I'm kinda stuck with using a set with a pointer delegate. My code is as follows:
void Graph::addNodes (NodeSet& nodes)
{
for (NodeSet::iterator pos = nodes.begin(); pos != nodes.end(); ++pos)
{
addNode(*pos);
}
}
Here NodeSet is defined as:
typedef std::set<Node_ptr, Node_ptr_Sorting_Predicate> NodeSet;
The above piece of code works perfectly on my windows machine, but when I run the same piece of code on a MAC, it gives me the following error:
no matching function for call to 'Graph::addNode(const boost::shared_ptr<Node>&)'
FYI, Node_ptr is of type: typedef boost::shared_ptr<Node> Node_ptr;
Can somebody please tell me why this is happening?
Ok, from your added information, the problem seems to be that addNode takes a Node_ptr per non-const reference, while what the compiler has to call the function is a const boost::shared_ptr<Node>& (note the const). Let me explain:
std::set is an associative container. Associative containers store their elements in some order, using the key element to define the ordering. If you would be allowed to change the key without the container knowing, you would invalidate the container's internal order. That's why I believe dereferencing a std::set<T>::iterator does not return an modifiable lvalue. (Which means you cannot alter the reference returned. For example, if you have an iterator pos into a std::set<int>, *pos=42 should not compile.)
The catch with this is that only modifiable lvalues will bind to a non-const reference. But what *pos returns isn't a modifiable lvalue and thus won't. (So, in my example, int& r = *pos; won't compile.) The reason is that, if this was allowed, you could change the sorting key through that non-const reference behind the container's back and mess up the container's internal ordering.
That is why the result of your *pos won't bind to a Node_ptr&. And that in turn is why the compiler cannot call your function.
Does your addNode() member function really alter the Node it's given? If not, it should take a const Node_ptr&.
If it does, you have a design problem. You cannot alter an element that's in a set. The only thing you can do is to remove it from the set, change it, and add it back in.
On a side note: VC9 indeed compiles the following piece of code:
#include <iostream>
#include <set>
#include <typeinfo>
#include <iterator>
int main()
{
std::set<int> set;
set.insert(5);
std::cout << *set.begin() << '\n';
*set.begin() = 3; // this is an error!
std::cout << *set.begin() << '\n';
return (0);
}
I believe this is an error in VC9. Comeau rejects it.

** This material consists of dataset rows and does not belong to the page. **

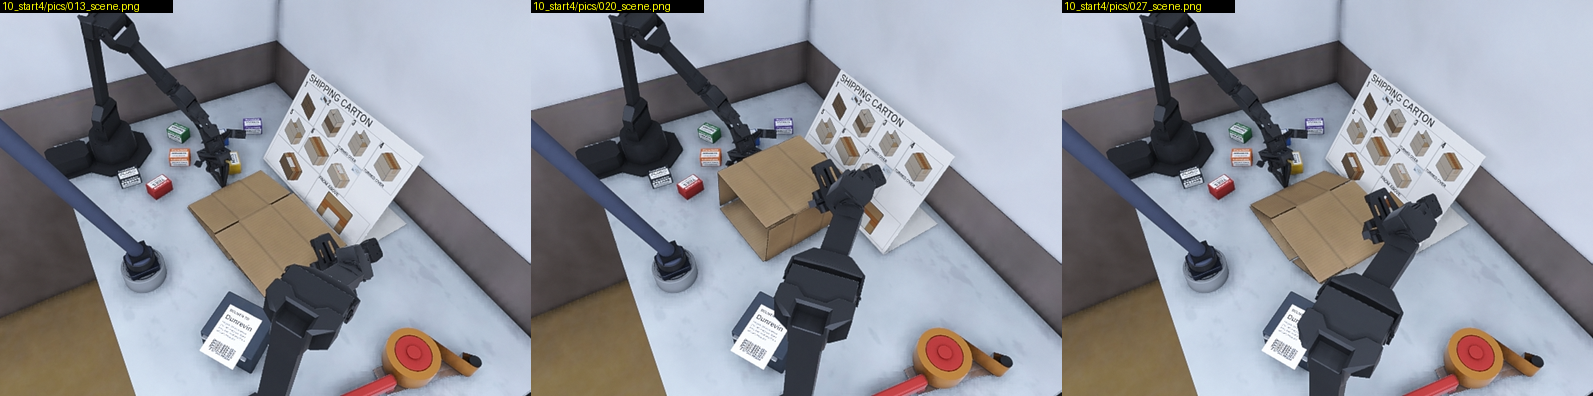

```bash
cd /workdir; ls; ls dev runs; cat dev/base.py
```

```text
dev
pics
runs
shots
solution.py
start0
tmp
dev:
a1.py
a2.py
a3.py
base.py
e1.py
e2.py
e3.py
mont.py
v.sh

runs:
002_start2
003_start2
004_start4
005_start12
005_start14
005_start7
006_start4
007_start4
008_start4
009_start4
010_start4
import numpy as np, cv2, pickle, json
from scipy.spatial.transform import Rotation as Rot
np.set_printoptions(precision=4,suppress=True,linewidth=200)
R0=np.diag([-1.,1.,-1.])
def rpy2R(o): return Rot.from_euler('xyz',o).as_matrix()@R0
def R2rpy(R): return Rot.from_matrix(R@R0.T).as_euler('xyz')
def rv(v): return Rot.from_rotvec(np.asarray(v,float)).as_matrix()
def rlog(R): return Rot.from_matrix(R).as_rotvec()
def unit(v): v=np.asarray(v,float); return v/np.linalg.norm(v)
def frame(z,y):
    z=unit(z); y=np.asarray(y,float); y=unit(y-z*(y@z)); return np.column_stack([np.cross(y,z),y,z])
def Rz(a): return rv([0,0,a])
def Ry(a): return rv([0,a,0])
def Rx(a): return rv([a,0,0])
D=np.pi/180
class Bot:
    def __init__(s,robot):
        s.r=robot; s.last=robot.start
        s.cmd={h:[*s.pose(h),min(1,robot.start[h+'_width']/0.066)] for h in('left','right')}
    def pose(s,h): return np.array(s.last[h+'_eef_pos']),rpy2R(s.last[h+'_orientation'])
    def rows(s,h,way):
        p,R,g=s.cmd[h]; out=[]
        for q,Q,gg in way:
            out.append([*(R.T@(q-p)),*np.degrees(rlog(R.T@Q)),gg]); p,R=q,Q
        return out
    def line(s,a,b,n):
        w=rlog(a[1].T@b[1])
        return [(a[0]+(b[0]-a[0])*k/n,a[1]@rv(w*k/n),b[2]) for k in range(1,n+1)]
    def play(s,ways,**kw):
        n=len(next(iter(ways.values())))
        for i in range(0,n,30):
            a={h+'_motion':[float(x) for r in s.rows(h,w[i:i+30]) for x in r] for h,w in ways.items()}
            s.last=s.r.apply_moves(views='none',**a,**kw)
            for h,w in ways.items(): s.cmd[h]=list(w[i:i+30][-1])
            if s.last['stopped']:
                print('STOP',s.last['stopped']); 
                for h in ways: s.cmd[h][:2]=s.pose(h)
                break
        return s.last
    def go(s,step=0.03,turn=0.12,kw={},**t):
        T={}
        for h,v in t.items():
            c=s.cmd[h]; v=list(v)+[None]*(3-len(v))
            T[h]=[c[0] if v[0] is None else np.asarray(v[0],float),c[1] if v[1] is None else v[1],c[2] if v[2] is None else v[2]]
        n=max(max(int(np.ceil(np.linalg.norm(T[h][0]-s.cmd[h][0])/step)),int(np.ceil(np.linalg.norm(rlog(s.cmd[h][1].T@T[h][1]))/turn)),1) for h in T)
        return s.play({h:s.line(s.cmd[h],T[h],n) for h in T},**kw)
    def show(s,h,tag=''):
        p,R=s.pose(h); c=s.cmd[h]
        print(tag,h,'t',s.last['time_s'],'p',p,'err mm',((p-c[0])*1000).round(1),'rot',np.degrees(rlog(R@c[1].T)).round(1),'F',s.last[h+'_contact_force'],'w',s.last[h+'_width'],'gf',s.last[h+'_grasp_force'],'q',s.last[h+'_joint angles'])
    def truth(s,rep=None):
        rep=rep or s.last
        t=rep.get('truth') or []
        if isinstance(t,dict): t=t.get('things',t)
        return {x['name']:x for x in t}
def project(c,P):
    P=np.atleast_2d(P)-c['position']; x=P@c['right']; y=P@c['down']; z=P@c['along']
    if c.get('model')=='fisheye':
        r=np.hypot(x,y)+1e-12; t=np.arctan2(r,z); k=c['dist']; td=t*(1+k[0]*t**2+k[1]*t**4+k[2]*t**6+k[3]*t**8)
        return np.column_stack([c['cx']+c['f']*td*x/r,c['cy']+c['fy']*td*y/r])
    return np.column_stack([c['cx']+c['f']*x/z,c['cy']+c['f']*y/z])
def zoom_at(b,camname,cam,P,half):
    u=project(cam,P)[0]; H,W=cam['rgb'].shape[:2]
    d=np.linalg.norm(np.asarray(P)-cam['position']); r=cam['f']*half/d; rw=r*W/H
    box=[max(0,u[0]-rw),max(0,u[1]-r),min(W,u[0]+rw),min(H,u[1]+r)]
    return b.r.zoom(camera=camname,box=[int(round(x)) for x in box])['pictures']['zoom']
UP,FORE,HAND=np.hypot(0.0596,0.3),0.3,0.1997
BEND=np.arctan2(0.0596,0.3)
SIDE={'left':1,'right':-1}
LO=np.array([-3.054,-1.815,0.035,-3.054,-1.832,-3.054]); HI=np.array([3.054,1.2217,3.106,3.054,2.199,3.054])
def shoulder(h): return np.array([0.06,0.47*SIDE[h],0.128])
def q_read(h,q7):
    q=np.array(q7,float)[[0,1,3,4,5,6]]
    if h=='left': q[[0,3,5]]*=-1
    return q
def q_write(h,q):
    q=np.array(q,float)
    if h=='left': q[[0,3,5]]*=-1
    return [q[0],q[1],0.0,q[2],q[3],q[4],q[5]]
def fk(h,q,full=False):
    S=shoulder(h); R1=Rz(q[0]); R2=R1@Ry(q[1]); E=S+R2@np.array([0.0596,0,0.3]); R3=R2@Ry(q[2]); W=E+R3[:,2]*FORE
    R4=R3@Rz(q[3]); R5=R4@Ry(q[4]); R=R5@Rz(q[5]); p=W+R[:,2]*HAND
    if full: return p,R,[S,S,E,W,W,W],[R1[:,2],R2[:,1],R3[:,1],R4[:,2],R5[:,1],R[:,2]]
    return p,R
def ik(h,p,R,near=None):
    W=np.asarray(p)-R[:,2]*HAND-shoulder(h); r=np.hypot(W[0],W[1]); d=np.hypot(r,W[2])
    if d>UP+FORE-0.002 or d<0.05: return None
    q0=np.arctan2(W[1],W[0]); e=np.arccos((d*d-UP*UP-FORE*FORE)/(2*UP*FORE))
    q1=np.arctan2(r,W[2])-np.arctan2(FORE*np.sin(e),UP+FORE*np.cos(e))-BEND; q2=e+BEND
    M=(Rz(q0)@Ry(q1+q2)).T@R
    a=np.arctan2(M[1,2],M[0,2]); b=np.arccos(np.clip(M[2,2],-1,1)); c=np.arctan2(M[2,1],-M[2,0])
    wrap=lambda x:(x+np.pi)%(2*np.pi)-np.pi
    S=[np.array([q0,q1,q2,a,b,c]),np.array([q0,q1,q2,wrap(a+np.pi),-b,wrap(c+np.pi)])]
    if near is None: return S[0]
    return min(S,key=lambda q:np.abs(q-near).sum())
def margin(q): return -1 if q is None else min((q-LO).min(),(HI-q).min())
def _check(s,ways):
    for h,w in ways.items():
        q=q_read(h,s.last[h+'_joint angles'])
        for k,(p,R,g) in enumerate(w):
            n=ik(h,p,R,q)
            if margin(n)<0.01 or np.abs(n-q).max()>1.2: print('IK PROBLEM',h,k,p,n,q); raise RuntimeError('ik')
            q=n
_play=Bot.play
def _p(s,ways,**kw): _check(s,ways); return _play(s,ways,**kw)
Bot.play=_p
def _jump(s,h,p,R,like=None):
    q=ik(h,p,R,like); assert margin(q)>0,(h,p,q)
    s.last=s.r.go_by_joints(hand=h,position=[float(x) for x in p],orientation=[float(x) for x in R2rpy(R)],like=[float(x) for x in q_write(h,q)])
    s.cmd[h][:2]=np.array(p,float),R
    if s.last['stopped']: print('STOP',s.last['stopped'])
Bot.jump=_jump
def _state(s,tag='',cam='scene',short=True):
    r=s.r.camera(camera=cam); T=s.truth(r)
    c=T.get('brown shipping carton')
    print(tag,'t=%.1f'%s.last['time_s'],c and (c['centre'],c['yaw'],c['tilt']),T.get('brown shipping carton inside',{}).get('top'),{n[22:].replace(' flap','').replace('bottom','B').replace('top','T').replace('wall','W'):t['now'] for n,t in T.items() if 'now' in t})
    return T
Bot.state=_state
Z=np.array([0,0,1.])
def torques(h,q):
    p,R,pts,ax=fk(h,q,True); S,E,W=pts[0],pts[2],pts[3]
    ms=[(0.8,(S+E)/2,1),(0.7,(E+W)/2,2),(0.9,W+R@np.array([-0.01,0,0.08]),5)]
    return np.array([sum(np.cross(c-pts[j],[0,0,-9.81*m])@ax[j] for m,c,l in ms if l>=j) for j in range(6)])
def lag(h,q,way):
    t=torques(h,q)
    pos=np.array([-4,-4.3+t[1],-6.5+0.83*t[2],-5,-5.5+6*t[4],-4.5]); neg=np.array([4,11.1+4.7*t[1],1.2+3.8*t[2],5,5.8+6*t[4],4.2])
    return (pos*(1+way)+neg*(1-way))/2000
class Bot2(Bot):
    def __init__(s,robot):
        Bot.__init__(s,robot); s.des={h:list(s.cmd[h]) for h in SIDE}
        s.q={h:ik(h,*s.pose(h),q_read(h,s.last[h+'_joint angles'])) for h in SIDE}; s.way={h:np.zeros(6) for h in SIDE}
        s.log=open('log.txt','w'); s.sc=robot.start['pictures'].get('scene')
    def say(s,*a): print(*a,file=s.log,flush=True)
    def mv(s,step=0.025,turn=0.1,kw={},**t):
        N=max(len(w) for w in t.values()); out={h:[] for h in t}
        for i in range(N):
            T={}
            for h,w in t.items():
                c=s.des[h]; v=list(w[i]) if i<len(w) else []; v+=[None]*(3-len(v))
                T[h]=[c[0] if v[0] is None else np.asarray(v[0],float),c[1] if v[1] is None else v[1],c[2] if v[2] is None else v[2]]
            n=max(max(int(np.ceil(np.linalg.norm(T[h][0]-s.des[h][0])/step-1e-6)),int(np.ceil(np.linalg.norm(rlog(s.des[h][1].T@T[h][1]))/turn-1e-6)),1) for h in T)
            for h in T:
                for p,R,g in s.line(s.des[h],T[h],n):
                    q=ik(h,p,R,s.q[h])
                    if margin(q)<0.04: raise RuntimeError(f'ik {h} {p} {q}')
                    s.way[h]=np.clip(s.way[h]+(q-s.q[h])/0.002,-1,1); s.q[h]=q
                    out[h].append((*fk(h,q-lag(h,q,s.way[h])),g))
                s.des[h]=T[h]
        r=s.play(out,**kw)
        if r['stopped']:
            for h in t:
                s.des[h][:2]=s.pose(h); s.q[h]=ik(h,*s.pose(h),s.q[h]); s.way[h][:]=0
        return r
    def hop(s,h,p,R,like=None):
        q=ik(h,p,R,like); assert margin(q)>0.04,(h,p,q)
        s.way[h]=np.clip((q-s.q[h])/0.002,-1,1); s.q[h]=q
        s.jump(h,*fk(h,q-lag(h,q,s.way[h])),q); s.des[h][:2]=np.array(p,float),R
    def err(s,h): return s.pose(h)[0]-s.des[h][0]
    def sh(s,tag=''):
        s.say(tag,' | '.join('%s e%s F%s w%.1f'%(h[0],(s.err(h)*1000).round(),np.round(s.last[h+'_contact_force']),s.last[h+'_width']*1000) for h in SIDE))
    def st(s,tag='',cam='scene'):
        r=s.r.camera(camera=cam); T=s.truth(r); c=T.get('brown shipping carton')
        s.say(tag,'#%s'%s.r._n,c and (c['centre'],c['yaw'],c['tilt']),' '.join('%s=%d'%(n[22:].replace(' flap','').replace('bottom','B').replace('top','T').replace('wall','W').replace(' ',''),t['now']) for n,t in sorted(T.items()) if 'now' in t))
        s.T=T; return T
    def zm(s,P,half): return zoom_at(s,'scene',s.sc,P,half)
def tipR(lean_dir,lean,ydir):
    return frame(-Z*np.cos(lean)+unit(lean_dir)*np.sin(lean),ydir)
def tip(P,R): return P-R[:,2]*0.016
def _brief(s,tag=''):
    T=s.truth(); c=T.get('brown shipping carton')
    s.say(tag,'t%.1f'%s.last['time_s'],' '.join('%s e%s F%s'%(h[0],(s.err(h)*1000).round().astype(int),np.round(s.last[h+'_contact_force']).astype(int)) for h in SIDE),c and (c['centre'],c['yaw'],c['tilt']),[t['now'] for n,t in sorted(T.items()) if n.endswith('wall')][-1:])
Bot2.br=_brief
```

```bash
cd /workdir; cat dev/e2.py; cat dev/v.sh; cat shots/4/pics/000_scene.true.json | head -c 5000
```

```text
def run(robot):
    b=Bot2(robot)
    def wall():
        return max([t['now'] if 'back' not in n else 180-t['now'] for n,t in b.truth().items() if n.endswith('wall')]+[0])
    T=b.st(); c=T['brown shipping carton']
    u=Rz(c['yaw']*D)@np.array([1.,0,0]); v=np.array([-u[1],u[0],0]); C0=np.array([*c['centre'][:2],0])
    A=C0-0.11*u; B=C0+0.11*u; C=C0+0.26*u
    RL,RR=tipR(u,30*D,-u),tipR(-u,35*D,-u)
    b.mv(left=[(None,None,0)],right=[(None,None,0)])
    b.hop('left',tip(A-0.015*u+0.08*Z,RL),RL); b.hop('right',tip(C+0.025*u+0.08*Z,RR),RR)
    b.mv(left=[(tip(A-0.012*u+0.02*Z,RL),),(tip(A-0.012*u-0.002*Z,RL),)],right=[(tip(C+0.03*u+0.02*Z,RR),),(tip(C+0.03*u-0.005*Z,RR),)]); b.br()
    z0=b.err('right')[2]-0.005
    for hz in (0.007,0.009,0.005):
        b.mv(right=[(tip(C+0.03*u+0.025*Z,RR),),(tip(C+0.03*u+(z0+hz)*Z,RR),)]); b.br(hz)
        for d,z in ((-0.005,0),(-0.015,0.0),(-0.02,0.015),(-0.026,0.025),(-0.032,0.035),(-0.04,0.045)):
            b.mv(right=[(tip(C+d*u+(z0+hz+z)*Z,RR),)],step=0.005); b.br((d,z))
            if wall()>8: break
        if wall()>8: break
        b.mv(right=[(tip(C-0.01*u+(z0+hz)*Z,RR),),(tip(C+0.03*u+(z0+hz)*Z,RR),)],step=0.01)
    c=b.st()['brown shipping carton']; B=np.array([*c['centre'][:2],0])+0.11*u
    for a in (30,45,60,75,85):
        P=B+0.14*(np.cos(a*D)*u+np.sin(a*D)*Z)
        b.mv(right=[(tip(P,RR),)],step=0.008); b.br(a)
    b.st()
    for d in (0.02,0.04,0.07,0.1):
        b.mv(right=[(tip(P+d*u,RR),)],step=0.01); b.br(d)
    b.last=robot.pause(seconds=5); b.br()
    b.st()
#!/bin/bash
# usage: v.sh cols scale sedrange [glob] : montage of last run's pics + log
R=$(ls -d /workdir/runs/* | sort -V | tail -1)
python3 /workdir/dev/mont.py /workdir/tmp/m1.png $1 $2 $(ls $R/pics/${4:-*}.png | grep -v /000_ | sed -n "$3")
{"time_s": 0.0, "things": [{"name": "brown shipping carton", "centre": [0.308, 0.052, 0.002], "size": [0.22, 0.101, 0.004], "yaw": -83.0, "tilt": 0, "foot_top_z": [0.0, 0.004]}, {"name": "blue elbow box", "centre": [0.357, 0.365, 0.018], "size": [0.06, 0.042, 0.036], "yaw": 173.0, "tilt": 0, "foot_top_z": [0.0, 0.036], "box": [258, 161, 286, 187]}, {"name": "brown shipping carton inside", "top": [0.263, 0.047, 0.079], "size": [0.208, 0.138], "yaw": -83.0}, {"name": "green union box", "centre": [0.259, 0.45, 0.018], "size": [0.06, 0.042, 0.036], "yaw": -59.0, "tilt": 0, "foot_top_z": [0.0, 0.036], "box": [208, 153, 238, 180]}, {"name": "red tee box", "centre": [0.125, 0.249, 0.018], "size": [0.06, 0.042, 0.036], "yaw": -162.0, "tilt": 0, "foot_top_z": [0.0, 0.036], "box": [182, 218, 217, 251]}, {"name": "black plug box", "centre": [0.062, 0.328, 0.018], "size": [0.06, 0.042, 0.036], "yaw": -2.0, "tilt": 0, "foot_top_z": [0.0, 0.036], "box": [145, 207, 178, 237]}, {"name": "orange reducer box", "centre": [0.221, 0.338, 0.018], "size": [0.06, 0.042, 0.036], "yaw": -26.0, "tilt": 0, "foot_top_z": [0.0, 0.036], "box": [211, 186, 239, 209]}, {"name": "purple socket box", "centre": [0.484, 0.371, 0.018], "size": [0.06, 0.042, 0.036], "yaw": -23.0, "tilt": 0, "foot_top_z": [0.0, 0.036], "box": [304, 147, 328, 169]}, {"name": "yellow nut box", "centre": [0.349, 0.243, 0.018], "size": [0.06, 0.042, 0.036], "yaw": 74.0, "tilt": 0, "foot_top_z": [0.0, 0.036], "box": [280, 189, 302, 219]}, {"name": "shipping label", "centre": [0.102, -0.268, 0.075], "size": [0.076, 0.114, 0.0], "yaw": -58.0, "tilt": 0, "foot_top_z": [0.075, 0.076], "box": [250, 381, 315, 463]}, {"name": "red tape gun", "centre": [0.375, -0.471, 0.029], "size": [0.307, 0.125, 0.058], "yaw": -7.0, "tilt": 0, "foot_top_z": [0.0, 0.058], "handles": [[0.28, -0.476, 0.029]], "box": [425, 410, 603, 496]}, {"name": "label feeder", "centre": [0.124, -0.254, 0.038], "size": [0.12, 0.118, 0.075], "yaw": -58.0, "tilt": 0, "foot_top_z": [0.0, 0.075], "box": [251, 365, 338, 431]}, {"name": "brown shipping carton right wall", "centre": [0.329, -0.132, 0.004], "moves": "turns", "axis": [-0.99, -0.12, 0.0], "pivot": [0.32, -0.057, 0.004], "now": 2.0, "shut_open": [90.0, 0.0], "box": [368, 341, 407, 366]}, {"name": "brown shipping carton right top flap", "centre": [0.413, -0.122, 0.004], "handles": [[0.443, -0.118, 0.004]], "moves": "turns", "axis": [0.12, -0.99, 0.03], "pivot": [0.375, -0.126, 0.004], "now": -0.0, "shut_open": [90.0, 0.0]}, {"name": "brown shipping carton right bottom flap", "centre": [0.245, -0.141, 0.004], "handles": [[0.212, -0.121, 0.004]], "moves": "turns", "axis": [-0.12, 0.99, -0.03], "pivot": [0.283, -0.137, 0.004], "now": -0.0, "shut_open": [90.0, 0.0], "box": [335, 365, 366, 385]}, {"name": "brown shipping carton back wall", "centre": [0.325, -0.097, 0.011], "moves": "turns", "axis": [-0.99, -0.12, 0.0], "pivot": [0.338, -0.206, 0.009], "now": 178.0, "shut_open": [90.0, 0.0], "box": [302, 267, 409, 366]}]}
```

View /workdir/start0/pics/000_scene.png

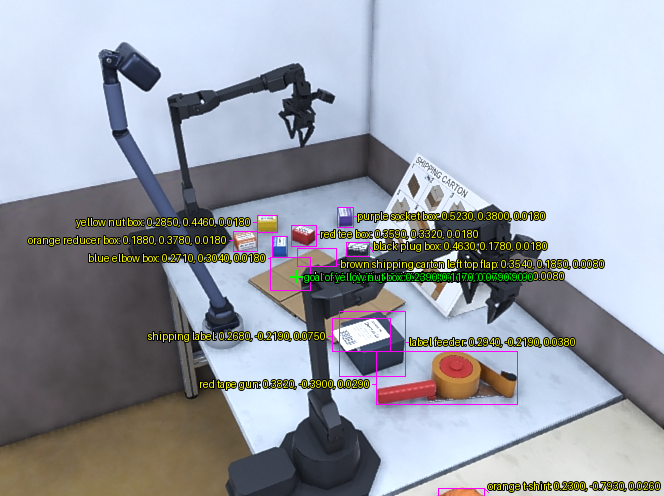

Here's how to solve riddles with a compiler not calling a function you think it should call or calling the wrong function from a set of overloads.
The function you thought it should call is Graph::addNode(Node_ptr&). The code that you thought should call it is
addNode(*pos);
Change that code so that it provides the exact parameter(s) required:
Node_ptr& tmp = *pos;
addNode(tmp);
Now the call should definitely compile (or call the right overload), and the compiler should bark if it thinks *pos cannot be assigned to to a Node_ptr&.
Usually this tactic helps me to find out what's wrong in such situations.
If memory serves, the original C++ spec (1998) permits std::set to return modifiable iterators. This carries with it a risk--the iterator might be used to modify the stored value, such that the ordering of the set is now broken. I believe subsequent versions of the spec have changed this, and now all set iterators are non-modifiable.
VC++ 2010 respects the new behaviour, and has non-modifiable set iterators (which is annoying, as it prevents making changes that don't change the ordering and which ought to be legal).
Prior versions, however, did not. This means that you can create functions that are not suitably annotated with const, which will cause problems on switching to different compilers. The solution is to add the necessary const changes. VC++ will still work (since non-const values can be implicitly made const anyway), and so will everything else.